Jerinx hadir memakai kaus putih dengan masker yang disangkutkan di dagu. Jerinx awalnya menghadiri sidang tanpa kehadiran tim penasihat hukum.

"Tidak ada Yang mulia, dan saya tidak tahu alasannya kenapa," kata Jerinx saat ditanya Ketua Majelis Kakim Adyana Dewi apakah ada penasihat hukum yang mendampinginya.

Sidang lalu diskors 15 menit untuk menghubungi penasihat hukum Jerinx. Skors sempat ditambah 5 menit. Tim penasihat hukum Jerinx akhirnya hadir.dan sidang dimulai.

"Saya tetap menolak sidang online, dan meminta sidang offline tatap muka. Kepentingan sidang ini bukan hanya untuk korban, tapi juga untuk saya, bukan untuk JPU atau hakim. Selebihnya saya serahkan ke penasihat hukum untuk membela kepentingan hukum saya," kata Jerinx.

Tim penasihat hukum mengungkapkan pihaknya meminta sidang offline karena akan didapatkan persidangan yang legitimed dan tidak mengesampingkan tujuan pencarian keadilan.

Tim penasihat hukum meminta sidang ditunda sampai ada tanggapan dari Mahkamah Agung (MA) atas surat yang sudah dikirim mereka dua kali.

"Kami sudah jelas pada sidang yang lalu untuk sementara sampai hari ini tetap menggunakan persidangan secara online, sambil menunggu petunjuk dari Mahkamah Agung. Kalau ditunggu kapan akan turun pendapat dari MA ini menunda waktu persidangan, sedangkan proses penahanannya berjalan terus. Tidak usah diperpanjang lagi," kata ketua majelis hakim.

Tim penasihat hukum Jerinx pun setuju sidang hari ini dilakukan online dan meminta surat dakwaan dibacakan lagi.

Sidang kedua Jerinx pun bergulir. Jaksa Penuntut Umum (JPU) membacakan ulang surat dakwaan dalam sidang sidang yang disiarkan secara live lewat channel YouTube PN Denpasar, Kamis (22/9/2020). Dakwaan itu sebenarnya sudah dibacakan pada sidang perdana sebelumnya. Jerinx dan kuasa hukumnya saat itu menyatakan walk out karena tidak setuju sidang online.

"Apakah saudara sudah mengerti tentang surat dakwaan tersebut?" tanya Ketua Majelis Hakim Adyana Dewi.

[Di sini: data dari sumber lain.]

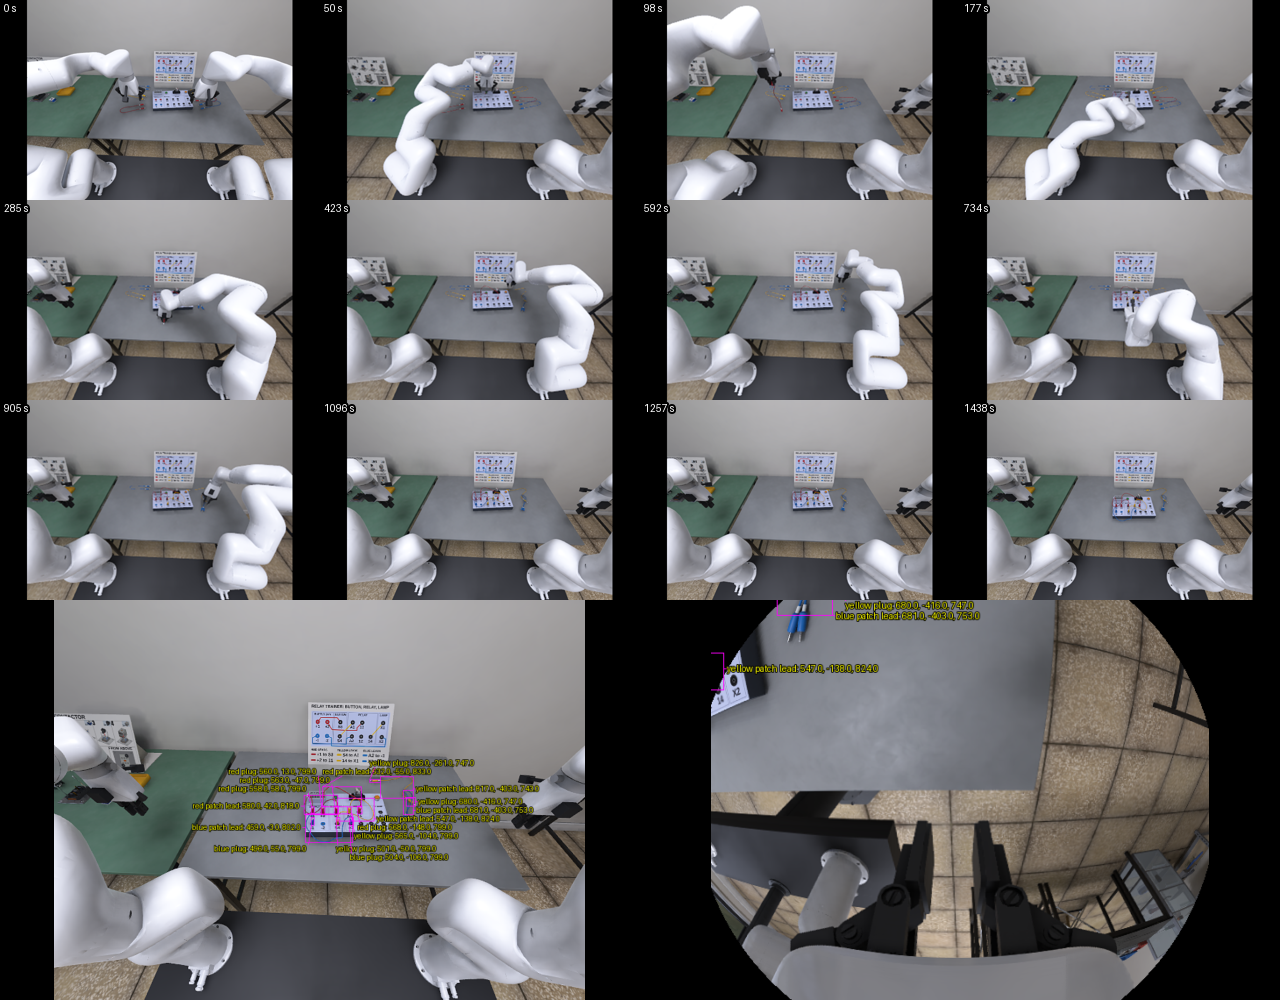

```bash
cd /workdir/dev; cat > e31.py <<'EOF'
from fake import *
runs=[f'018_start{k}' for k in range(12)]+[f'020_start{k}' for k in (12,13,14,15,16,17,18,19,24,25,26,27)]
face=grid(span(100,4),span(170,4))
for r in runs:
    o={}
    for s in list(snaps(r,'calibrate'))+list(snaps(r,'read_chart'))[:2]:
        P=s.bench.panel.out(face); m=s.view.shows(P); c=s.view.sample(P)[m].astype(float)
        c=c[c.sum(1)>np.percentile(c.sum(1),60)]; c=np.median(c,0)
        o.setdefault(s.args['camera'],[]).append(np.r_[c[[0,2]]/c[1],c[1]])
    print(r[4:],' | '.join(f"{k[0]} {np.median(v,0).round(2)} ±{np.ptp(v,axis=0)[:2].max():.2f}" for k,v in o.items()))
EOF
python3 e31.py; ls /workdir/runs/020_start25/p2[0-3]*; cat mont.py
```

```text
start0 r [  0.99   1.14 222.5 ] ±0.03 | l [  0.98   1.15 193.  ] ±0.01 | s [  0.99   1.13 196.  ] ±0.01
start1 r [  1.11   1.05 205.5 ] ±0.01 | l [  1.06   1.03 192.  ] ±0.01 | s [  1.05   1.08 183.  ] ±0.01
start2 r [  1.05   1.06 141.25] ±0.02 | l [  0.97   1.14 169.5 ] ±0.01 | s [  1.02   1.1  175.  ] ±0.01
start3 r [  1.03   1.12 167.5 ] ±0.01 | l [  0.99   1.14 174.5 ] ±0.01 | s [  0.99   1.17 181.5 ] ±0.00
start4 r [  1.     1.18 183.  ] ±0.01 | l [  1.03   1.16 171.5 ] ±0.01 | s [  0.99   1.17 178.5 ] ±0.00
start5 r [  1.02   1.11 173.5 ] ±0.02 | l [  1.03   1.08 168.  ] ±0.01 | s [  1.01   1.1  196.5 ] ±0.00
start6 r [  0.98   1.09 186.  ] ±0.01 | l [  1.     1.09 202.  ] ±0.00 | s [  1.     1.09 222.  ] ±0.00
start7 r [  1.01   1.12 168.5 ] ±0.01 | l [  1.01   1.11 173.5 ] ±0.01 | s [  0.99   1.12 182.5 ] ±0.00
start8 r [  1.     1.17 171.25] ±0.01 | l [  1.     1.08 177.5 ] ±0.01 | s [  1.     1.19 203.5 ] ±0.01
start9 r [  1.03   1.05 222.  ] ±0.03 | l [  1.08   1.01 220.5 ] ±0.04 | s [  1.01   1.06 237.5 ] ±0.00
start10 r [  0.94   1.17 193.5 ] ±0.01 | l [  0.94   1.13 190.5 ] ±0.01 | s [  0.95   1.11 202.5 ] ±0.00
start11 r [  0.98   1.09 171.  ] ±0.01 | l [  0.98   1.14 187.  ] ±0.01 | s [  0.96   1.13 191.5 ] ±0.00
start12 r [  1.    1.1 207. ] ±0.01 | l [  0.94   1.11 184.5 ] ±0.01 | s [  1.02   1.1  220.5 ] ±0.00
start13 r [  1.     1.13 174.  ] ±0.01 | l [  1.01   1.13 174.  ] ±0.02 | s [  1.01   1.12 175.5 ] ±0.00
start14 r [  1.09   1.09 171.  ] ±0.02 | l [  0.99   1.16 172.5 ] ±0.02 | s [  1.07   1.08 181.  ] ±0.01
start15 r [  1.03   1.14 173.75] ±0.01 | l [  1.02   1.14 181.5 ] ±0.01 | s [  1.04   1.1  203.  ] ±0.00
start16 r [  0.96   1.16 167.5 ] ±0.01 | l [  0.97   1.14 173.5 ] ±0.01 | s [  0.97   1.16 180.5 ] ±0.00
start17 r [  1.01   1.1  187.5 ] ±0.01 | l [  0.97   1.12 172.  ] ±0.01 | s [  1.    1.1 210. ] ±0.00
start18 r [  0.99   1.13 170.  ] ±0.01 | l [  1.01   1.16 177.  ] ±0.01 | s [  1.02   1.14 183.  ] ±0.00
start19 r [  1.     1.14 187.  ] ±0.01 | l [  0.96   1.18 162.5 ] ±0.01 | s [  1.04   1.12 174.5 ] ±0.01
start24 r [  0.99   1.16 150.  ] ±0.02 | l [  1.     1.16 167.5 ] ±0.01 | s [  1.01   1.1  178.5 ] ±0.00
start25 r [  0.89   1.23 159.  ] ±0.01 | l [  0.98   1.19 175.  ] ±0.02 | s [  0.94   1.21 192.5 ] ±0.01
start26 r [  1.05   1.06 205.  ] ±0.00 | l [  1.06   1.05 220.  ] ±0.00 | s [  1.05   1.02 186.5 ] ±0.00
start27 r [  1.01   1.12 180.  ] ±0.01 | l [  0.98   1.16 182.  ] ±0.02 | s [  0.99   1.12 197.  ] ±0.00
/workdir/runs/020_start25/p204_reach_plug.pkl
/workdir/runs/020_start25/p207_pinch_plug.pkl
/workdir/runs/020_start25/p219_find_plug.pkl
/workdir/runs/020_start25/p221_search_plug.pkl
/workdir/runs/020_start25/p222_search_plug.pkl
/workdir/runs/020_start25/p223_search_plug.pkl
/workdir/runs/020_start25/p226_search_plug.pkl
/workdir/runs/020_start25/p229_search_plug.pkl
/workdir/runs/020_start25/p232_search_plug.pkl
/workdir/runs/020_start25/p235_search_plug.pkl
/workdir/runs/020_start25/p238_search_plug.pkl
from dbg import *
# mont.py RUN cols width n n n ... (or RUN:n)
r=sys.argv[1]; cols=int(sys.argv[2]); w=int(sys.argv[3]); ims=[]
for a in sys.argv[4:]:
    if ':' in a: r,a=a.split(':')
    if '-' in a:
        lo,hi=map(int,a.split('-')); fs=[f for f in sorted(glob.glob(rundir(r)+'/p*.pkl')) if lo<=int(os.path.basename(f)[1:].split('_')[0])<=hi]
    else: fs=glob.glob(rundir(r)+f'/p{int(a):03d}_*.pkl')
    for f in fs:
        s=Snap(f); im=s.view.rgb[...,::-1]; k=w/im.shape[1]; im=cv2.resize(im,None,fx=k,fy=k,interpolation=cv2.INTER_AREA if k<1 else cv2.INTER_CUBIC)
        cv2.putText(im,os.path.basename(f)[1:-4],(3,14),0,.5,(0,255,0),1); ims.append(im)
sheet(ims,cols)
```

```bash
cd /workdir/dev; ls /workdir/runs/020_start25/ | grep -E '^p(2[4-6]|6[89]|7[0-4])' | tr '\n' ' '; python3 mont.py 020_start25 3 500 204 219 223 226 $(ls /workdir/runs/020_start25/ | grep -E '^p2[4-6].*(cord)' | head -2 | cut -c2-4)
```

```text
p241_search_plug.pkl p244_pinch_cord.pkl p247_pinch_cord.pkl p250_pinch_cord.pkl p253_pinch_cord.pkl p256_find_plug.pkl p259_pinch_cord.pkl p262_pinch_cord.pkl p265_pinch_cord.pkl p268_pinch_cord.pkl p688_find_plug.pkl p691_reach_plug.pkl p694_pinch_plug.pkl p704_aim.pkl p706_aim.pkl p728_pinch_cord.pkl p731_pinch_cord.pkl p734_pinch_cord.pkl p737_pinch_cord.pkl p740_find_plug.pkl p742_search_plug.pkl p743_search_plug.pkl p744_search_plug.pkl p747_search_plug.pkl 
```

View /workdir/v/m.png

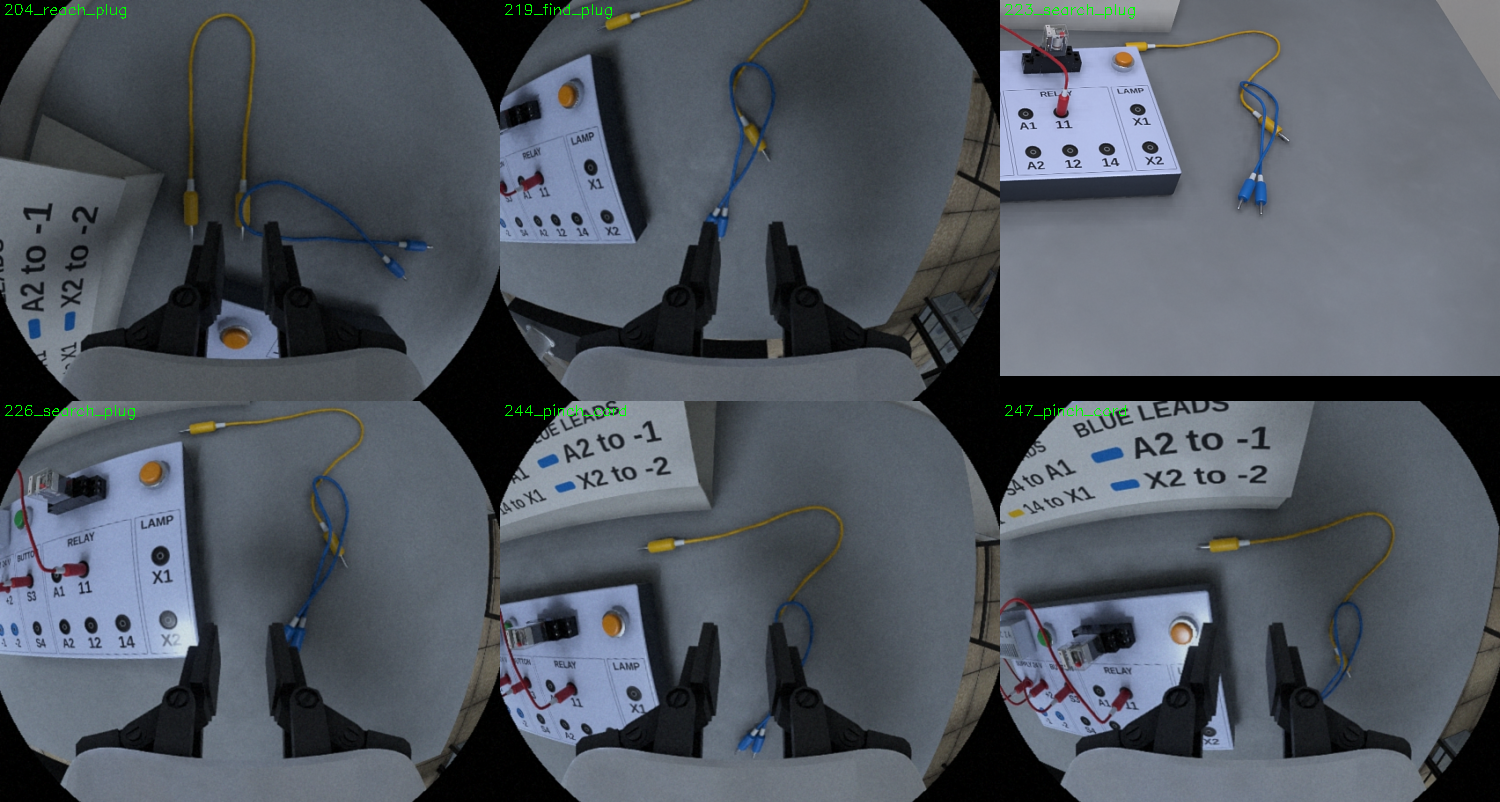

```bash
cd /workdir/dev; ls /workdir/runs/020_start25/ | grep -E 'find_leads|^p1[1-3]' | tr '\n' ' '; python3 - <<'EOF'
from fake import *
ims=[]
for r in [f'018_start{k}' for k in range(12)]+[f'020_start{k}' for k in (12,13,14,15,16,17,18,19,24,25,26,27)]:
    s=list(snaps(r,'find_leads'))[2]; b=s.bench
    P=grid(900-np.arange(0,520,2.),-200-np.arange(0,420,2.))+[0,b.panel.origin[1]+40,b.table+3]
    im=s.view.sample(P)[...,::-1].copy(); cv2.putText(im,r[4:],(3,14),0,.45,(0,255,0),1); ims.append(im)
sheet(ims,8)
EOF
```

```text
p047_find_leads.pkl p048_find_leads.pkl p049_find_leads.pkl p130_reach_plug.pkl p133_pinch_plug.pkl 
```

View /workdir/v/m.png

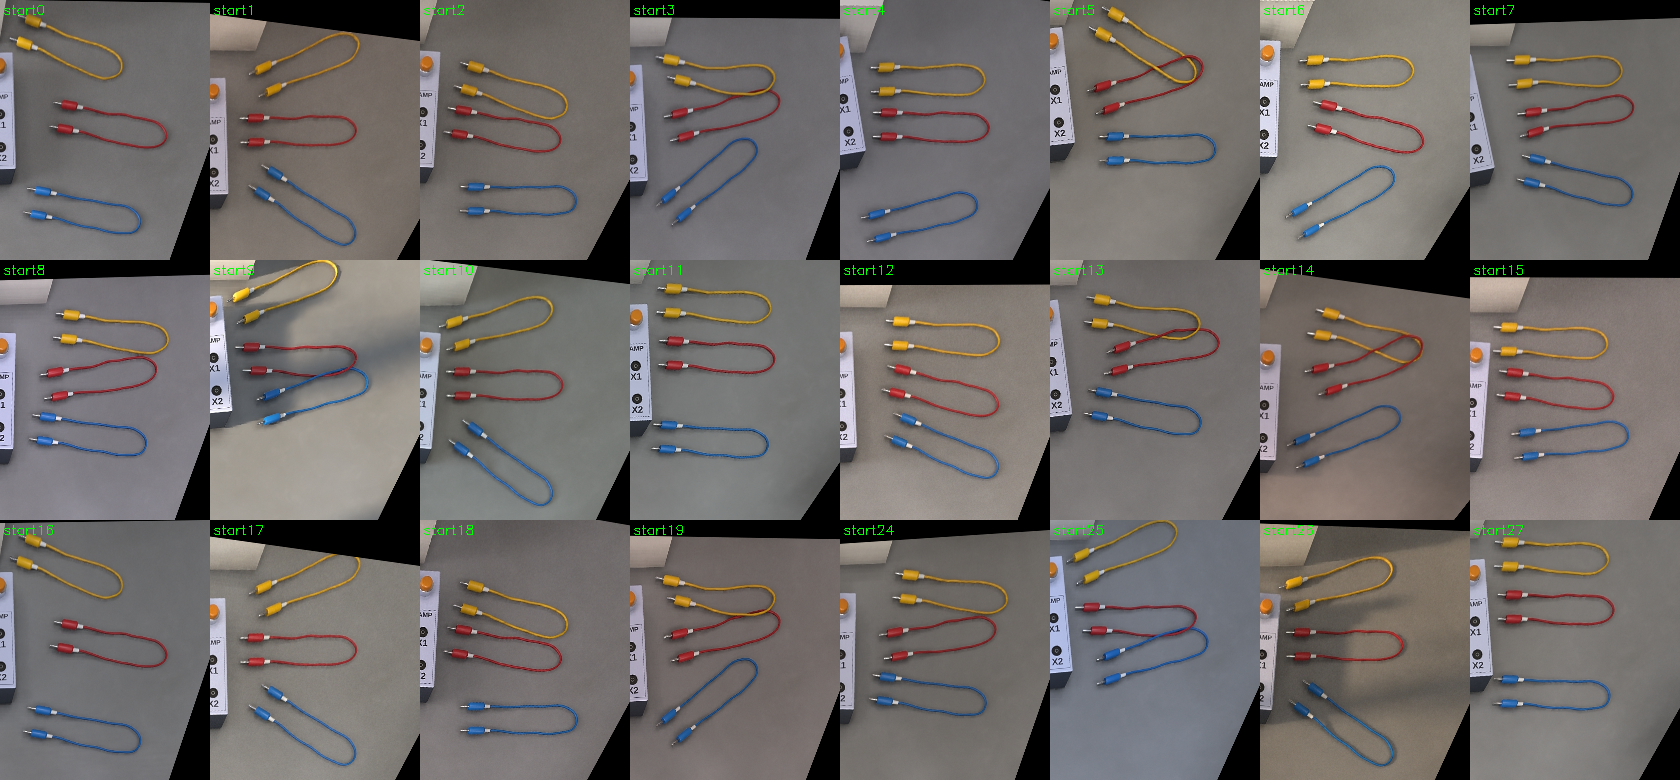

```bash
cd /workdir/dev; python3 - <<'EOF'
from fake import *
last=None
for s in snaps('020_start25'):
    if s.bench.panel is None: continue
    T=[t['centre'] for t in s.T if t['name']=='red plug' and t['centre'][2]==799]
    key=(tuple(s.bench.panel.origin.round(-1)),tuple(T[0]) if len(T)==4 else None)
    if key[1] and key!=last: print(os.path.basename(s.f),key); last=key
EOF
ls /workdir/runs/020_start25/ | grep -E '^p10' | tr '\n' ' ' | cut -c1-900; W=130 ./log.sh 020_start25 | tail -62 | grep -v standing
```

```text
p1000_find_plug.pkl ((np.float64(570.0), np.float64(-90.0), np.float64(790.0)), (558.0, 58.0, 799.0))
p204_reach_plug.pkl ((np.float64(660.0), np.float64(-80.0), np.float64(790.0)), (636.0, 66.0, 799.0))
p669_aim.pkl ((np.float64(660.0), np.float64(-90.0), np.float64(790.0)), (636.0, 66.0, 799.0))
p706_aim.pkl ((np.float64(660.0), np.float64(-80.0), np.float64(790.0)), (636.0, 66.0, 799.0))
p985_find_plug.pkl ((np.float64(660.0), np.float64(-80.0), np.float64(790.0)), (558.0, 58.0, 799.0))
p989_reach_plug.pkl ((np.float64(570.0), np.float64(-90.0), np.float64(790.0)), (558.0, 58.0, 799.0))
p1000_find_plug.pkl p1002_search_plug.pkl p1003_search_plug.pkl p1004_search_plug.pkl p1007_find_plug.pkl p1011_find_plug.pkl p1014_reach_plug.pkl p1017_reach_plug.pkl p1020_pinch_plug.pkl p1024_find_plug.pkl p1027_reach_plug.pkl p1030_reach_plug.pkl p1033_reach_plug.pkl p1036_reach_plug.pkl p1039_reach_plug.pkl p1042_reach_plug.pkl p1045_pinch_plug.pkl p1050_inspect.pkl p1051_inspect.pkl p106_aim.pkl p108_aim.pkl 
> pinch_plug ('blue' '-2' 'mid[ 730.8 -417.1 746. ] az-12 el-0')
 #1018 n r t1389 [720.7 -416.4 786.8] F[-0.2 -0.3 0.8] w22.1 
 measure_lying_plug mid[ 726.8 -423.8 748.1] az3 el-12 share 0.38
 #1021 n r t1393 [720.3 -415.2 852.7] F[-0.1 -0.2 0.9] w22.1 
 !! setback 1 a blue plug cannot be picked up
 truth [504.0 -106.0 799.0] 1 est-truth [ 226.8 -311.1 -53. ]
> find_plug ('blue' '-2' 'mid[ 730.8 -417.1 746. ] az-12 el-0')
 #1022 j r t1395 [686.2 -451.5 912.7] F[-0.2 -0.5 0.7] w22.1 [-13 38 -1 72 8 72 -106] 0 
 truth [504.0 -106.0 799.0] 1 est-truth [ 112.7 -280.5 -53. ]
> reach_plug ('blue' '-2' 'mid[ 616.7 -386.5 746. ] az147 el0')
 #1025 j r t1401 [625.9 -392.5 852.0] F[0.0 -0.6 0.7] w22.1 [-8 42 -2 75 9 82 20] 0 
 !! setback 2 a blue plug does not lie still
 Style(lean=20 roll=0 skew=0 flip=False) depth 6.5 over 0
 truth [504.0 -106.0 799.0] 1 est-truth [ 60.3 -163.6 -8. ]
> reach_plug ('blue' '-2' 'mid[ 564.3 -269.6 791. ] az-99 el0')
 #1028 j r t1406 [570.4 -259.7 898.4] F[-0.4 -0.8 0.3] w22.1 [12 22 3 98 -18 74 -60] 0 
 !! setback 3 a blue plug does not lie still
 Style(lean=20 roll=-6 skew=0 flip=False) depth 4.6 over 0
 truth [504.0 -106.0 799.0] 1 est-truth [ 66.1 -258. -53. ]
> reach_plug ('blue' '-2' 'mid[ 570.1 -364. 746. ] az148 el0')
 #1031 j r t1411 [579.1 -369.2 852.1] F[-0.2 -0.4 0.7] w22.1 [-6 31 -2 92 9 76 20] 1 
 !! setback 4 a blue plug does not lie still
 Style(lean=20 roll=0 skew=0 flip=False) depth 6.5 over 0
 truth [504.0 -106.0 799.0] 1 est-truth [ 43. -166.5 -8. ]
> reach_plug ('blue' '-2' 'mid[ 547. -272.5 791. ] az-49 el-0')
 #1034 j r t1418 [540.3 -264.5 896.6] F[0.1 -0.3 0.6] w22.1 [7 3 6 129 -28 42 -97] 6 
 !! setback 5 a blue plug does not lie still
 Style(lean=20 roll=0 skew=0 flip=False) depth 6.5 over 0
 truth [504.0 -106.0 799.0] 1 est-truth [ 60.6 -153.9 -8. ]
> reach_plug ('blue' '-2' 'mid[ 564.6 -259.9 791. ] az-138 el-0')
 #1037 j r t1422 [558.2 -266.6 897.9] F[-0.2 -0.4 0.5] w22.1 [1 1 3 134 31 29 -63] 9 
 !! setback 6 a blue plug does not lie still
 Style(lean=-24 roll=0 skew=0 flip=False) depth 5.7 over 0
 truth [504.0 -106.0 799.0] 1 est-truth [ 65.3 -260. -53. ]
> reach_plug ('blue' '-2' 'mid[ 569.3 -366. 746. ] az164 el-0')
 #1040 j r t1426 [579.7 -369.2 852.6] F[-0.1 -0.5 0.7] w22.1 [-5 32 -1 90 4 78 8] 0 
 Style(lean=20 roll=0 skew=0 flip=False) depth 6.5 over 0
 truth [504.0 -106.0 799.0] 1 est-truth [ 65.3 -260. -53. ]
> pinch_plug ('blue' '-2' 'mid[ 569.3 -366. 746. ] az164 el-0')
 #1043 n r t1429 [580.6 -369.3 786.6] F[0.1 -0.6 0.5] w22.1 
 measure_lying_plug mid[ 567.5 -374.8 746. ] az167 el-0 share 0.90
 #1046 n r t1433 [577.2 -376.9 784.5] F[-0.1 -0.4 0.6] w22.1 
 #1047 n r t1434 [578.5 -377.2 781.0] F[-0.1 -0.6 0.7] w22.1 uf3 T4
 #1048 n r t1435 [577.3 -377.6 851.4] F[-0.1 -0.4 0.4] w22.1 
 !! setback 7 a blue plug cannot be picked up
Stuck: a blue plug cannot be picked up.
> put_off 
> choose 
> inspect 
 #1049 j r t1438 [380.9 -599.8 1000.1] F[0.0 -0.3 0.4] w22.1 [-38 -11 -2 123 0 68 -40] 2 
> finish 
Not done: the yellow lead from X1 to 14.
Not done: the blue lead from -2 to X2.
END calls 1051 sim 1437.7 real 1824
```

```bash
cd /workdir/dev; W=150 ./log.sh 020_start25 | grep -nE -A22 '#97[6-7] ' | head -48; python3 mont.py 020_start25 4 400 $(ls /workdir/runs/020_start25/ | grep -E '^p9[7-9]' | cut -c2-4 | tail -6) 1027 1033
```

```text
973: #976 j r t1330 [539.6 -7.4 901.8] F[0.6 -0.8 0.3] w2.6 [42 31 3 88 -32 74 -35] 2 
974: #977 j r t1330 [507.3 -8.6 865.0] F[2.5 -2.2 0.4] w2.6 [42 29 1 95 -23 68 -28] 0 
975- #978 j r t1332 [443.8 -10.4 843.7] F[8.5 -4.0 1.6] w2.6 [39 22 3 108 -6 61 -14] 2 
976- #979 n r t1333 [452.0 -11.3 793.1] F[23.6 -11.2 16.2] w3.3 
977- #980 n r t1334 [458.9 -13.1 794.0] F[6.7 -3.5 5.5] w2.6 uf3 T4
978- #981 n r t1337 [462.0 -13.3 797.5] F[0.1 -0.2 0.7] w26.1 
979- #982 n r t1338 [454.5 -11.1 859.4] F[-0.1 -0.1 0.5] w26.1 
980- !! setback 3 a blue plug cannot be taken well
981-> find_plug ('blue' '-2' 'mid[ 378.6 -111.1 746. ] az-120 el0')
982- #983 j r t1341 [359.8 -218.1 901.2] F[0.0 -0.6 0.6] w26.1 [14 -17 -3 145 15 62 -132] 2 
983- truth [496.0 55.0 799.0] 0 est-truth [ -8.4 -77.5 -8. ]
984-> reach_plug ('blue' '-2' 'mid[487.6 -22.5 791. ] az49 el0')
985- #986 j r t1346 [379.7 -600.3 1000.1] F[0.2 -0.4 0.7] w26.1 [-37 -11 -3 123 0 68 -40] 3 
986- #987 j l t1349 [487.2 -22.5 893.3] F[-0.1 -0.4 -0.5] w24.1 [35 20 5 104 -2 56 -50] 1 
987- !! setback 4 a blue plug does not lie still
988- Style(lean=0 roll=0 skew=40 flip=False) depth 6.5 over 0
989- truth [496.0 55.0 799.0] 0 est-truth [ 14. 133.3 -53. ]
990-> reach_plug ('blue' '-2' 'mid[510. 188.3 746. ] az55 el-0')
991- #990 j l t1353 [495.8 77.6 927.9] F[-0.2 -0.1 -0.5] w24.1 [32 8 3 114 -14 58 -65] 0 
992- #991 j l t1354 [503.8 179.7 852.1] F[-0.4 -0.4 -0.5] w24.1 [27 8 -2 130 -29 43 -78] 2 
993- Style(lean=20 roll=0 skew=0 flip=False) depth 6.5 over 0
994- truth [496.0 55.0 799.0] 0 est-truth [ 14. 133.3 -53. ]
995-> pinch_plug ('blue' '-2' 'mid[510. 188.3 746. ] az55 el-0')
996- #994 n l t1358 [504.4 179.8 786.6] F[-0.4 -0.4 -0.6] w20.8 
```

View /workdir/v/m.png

Jerinx lalu memberikan jawaban. "Sudah terdakwa, saya ada dua pertanyaan. yang pertama kenapa status saya tersebut tidak dibaca secara penuh unggahan saya tersebut yang, maaf, ada kata kacungnya, kenapa tak dibaca full dan diartikan secara penuh. Dan kedua sebenarnya salah saya apa sih? Apa saya punya kapasitas membubarkan IDI?" kata Jerinx.

Majelis hakim menegaskan soal kesalahan terdakwa masih ranah pembuktian ya, belum dinyatakan bersalah. Hakim lalu mempersilakan Jerinx berkonsultasi dengan penasihat apakah akan mengajukan keberatan atau eksepsi.

"Maaf, Yang Mulia, nanti saya akan mengajukan eksepsi dan penasihat hukum saya juga akan mengajukan eksepsi. Terima kasih yang Mulia," ujar Jerinx.